The Lown Institute is an independent think tank that examined the overuse of percutaneous coronary interventions (coronary stent or balloon angioplasty) at 1,733 hospitals and outpatient facilities that perform the procedure, finding that 229,000 procedures qualified as overuse. When used appropriately, the procedure can save the life of someone experiencing a heart attack, but its overuse costs Medicaid and U.S. taxpayers $800 million per year, Lown found. The think tank estimates that more than 20 percent of all stents placed in Medicare patients between 2019 and 2021 were unnecessary at a cost of $2.44 billion.

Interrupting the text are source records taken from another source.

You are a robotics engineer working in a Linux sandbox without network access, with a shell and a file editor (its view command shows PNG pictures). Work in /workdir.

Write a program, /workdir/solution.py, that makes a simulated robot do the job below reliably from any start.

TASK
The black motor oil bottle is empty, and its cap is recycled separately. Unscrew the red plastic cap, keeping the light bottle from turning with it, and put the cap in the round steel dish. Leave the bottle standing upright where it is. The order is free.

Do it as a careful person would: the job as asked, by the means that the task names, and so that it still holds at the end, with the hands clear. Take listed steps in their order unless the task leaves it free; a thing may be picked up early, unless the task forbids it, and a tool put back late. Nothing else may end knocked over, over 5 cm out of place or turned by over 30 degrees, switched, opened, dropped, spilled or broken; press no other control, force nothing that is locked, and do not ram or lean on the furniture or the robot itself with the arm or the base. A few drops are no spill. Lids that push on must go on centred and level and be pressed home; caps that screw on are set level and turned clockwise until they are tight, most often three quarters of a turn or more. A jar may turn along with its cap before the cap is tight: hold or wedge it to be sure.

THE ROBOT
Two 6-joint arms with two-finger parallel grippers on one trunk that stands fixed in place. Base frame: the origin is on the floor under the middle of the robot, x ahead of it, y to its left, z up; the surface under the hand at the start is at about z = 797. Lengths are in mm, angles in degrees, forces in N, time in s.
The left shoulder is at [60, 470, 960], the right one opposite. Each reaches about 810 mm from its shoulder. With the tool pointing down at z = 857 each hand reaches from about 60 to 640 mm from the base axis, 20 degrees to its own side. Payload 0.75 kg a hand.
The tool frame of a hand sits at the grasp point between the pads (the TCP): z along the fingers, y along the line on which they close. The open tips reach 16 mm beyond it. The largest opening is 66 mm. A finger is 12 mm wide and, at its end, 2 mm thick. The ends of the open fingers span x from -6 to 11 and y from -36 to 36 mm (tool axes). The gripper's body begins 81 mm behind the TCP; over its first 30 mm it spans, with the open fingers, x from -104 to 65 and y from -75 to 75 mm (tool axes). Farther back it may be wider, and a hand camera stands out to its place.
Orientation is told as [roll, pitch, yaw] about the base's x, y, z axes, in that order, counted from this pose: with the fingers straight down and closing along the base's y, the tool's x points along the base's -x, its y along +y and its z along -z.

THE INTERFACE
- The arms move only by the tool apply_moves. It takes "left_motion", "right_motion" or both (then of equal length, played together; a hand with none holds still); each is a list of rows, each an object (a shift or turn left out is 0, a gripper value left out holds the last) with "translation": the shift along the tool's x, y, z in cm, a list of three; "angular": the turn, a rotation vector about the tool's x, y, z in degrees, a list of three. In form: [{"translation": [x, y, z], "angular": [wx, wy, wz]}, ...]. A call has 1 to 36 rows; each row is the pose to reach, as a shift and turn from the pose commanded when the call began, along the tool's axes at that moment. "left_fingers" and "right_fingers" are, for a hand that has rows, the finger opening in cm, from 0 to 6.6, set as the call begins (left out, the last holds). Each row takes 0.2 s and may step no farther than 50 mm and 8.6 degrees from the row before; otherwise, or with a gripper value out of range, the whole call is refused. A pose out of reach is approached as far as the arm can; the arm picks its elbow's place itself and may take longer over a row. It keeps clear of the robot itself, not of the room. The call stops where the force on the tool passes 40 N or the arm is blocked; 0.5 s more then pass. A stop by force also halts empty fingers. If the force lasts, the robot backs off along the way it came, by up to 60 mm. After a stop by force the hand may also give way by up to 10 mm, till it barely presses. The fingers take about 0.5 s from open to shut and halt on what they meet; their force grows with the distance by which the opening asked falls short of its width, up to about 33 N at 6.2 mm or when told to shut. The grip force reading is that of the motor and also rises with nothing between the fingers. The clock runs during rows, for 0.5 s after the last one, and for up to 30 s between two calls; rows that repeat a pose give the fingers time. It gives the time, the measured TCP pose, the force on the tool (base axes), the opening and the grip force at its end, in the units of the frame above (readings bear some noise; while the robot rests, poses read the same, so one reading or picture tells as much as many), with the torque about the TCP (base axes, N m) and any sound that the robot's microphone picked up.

While no one doubts the importance of the procedure during or right after a heart attack, many of the unnecessary stents are being used for those with stable heart conditions, which research shows are better treated with medication therapy. Not only is this costly, but heart surgery is more dangerous for patients than other cheaper, safer, and more effective treatments. The stent procedure can result in a tear or perforation of the coronary artery, infection or bleeding where the catheter is inserted, blood clots that can result in stroke or heart attack, and the dye or contrast can cause kidney damage.

“What drives this is that we have a system in which practice doesn’t keep up with evidence,” says Dr. Vikas Saini, a cardiologist and president of The Lown Institute. “After 35 years of trials, the paradigm of the illness is totally wrong. With each successful year and trial showing it doesn’t work, there is less and less justification for continuing the practice.”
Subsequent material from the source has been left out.